Rap­pe­lons qu’après la rup­ture avec Sta­line en 1948 — qui avait entraî­né le départ de nom­breux com­mu­nistes pour le camp de concen­tra­tion de Goli Otok (L’île chauve) —, la You­go­sla­vie a adop­té une voie par­ti­cu­lière. Le par­ti com­mu­niste a fait beau­coup d’efforts pour res­ter mar­xiste, révo­lu­tion­naire et répres­sif, mais en même temps il cher­chait à se pré­sen­ter aux yeux de l’opinion publique mon­diale comme un « Etat socia­liste démo­cra­tique ». Ce jeu double condui­sit le par­ti com­mu­niste à inté­grer dans la Consti­tu­tion cer­taines phrases garan­tis­sant la liber­té de pro­fes­ser la foi et cer­tains « droits de l’homme ». Dans la réa­li­té, la pra­tique quo­ti­dienne était tout autre. Cepen­dant, mal­gré l’énorme fos­sé creu­sé entre ce qui était écrit et la réa­li­té, un espace se libé­rait, lais­sant une place à cer­taines acti­vi­tés sociales, sans que celles-ci entrassent for­cé­ment en conflit avec la loi. Glas Kon­ci­la a pro­fi­té de cette liber­té d’action.
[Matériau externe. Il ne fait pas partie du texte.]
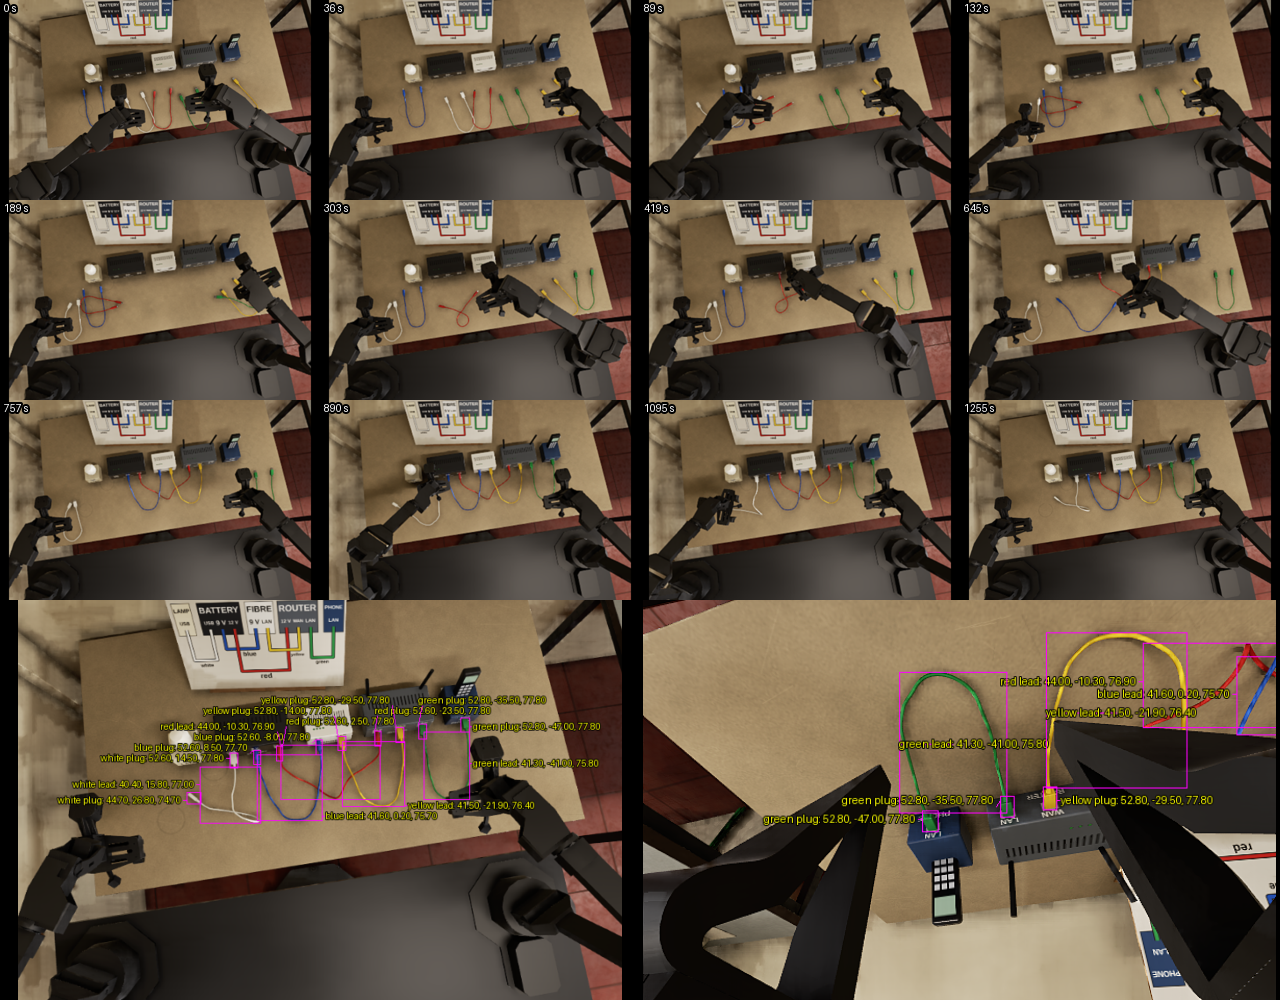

Par ailleurs, il faut éga­le­ment rap­pe­ler que le par­ti com­mu­niste you­go­slave n’a jamais ces­sé de pour­suivre la construc­tion d’une socié­té athée. Pour atteindre ses fins, il s’est ser­vi du sys­tème édu­ca­tif, de l’agitation poli­tique, de la culture et des médias qu’il contrô­lait. Les ensei­gnants et pro­fes­seurs, y com­pris ceux qui étaient membres du par­ti, n’ont jamais eu le droit de mon­trer exté­rieu­re­ment qu’ils étaient croyants. Aller à l’église aurait immé­dia­te­ment signi­fié la fin de leur car­rière. Pour éloi­gner les éco­liers du caté­chisme, les ensei­gnants com­mu­nistes pré­sen­taient la reli­gion comme quelque chose de rétro­grade ; au cours de leur sco­la­ri­té, les élèves devaient avoir enten­du par­ler du « mythe de Jésus » et avoir appris par cœur que la théo­rie de l’évolution démon­trait que Dieu n’existe pas.